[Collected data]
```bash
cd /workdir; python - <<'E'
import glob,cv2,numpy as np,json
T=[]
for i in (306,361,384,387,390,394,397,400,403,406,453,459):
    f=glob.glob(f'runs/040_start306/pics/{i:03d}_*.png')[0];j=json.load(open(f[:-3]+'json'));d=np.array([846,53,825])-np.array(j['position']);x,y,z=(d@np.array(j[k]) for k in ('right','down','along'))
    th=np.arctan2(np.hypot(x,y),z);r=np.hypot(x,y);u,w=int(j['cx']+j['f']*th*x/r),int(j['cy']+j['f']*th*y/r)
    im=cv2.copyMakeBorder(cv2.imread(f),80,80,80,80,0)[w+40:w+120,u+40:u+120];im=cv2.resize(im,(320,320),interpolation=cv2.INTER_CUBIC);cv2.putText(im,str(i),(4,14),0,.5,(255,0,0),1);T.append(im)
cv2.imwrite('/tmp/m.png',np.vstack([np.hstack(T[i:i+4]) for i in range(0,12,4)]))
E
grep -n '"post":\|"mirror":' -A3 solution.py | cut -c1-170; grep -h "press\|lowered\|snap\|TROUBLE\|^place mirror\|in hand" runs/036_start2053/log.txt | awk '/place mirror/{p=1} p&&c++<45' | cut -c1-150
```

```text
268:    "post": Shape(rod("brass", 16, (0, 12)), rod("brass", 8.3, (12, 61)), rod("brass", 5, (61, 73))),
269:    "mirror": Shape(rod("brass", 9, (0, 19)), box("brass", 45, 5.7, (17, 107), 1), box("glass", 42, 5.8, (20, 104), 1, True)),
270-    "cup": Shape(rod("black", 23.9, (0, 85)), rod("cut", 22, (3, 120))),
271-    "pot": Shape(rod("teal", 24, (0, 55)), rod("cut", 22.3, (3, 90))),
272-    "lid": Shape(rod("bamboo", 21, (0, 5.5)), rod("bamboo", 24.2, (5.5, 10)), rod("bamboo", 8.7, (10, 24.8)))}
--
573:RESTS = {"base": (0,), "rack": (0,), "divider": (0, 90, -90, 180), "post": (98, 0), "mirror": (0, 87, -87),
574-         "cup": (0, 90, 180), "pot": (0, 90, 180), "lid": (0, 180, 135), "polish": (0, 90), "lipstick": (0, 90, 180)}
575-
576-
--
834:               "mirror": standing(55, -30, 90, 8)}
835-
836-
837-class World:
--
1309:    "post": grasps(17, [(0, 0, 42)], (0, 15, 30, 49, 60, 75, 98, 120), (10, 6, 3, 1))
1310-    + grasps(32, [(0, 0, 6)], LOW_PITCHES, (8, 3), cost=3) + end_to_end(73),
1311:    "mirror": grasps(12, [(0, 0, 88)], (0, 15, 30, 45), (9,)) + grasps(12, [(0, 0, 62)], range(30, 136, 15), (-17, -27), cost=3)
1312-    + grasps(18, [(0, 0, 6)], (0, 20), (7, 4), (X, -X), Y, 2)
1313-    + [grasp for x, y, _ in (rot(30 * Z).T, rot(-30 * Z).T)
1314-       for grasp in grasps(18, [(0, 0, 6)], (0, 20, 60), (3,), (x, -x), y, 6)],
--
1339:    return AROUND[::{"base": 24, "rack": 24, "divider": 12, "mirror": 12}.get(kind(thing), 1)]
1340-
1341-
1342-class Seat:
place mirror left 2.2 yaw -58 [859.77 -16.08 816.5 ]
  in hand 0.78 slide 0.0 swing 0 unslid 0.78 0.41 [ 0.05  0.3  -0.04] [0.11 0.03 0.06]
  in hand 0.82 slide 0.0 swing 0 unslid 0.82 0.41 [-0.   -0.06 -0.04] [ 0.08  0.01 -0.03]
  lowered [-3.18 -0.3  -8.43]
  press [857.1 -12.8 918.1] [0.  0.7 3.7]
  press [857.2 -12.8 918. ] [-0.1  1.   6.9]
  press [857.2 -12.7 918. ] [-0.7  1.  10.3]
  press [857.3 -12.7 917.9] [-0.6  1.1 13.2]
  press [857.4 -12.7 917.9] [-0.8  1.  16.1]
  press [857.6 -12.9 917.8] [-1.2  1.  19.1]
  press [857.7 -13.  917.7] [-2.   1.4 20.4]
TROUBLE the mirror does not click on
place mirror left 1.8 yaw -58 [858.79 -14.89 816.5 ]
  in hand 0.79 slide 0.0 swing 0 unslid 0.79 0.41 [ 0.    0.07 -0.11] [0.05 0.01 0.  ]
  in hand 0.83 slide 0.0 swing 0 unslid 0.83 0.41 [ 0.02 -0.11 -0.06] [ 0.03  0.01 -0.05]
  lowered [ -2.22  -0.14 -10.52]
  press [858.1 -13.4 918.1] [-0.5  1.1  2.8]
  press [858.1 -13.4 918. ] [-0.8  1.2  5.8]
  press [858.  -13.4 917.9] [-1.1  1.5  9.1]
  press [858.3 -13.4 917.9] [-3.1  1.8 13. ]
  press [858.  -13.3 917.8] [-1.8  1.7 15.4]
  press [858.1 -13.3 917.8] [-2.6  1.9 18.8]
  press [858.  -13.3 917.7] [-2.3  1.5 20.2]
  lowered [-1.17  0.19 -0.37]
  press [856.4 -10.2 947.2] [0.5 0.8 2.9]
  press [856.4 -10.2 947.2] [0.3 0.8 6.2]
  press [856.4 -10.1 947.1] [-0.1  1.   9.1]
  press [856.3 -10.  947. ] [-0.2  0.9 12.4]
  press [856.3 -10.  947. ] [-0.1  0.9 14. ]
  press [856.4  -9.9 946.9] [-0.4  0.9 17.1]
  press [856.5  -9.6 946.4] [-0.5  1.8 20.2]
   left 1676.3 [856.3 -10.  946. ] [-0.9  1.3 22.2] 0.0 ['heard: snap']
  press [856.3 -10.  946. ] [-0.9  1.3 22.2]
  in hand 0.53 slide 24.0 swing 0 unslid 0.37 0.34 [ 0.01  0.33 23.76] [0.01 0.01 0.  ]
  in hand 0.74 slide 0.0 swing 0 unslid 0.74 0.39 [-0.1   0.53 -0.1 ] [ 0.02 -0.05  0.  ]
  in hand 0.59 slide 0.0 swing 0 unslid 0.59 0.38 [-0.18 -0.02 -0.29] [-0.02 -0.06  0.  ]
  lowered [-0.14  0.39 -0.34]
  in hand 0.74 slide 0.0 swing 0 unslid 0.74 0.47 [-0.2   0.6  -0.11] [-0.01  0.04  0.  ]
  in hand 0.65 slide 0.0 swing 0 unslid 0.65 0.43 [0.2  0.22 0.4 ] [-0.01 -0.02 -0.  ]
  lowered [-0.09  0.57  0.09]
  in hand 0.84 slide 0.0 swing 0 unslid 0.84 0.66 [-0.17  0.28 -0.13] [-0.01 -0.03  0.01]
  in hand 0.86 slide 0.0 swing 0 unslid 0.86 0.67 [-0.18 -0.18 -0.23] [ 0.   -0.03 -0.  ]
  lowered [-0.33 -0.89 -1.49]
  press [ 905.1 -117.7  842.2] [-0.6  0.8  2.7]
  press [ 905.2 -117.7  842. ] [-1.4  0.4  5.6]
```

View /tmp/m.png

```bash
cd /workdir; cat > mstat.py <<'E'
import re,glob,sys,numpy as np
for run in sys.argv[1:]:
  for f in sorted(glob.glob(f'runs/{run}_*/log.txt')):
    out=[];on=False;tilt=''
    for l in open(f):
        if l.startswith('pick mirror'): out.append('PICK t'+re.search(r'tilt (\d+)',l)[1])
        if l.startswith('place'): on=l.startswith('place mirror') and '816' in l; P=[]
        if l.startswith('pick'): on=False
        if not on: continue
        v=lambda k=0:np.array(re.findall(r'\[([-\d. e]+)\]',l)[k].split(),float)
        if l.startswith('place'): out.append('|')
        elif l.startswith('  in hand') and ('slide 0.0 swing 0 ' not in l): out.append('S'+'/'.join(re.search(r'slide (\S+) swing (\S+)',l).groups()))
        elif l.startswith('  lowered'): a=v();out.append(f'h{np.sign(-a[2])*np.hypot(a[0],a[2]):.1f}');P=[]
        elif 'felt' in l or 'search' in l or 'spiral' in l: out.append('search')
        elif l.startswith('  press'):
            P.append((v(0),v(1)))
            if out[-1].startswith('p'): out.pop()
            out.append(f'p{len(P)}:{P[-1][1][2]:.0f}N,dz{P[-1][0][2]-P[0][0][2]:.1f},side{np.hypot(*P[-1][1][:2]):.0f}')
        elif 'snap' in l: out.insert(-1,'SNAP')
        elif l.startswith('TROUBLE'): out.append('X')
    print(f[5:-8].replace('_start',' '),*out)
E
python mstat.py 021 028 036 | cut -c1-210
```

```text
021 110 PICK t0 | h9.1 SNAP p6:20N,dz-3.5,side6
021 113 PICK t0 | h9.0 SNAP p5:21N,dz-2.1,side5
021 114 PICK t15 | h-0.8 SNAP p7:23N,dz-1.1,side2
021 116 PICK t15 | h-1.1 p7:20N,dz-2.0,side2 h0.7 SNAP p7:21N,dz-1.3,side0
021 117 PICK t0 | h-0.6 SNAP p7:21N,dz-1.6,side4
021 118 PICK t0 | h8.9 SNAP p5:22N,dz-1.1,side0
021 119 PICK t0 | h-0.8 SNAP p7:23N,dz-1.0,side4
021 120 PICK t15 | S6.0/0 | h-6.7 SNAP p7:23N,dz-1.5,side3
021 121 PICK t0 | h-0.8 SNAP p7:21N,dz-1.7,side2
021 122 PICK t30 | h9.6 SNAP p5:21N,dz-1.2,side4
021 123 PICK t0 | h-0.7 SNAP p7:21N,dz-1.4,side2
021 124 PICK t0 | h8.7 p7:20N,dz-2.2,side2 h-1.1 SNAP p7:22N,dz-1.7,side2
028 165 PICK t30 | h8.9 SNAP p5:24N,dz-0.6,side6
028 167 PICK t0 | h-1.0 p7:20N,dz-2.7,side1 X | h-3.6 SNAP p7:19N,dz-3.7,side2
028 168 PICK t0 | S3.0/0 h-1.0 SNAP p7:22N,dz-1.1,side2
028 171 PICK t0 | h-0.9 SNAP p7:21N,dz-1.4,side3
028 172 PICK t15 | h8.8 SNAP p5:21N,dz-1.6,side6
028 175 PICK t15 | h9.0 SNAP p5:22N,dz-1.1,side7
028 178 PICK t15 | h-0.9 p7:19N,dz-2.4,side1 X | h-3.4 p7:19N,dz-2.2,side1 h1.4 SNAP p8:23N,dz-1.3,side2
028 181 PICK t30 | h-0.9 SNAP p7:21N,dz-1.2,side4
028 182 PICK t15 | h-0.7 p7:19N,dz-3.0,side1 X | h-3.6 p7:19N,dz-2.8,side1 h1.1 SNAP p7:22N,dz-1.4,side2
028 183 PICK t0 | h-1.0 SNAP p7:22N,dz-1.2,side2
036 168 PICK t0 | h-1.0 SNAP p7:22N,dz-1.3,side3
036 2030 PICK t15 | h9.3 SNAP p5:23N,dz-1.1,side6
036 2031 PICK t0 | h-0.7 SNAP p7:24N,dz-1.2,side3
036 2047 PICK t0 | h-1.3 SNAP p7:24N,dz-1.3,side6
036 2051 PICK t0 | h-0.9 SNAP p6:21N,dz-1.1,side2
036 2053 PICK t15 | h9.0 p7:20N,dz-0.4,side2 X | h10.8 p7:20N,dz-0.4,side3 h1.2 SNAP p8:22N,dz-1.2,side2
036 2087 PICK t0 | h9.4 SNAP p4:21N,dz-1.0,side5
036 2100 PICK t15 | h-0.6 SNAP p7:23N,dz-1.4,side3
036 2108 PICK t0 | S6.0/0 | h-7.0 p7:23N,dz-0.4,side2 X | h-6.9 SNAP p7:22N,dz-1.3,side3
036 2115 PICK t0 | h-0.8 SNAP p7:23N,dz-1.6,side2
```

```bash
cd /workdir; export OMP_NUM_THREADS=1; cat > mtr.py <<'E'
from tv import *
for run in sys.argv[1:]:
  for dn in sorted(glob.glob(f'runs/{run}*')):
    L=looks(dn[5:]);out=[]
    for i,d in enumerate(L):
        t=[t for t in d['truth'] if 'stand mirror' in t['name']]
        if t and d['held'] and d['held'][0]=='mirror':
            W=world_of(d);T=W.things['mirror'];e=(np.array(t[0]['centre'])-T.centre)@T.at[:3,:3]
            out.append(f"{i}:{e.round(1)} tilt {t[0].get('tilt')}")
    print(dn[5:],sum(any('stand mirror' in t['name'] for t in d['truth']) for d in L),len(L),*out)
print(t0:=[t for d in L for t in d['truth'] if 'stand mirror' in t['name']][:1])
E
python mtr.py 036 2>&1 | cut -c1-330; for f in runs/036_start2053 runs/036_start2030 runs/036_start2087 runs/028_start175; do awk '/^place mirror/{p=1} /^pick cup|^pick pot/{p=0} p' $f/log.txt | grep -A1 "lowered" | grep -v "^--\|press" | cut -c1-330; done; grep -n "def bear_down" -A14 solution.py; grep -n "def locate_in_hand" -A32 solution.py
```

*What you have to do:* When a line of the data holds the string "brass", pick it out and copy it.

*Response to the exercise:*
268:    "post": Shape(rod("brass", 16, (0, 12)), rod("brass", 8.3, (12, 61)), rod("brass", 5, (61, 73))),
269:    "mirror": Shape(rod("brass", 9, (0, 19)), box("brass", 45, 5.7, (17, 107), 1), box("glass", 42, 5.8, (20, 104), 1, True)),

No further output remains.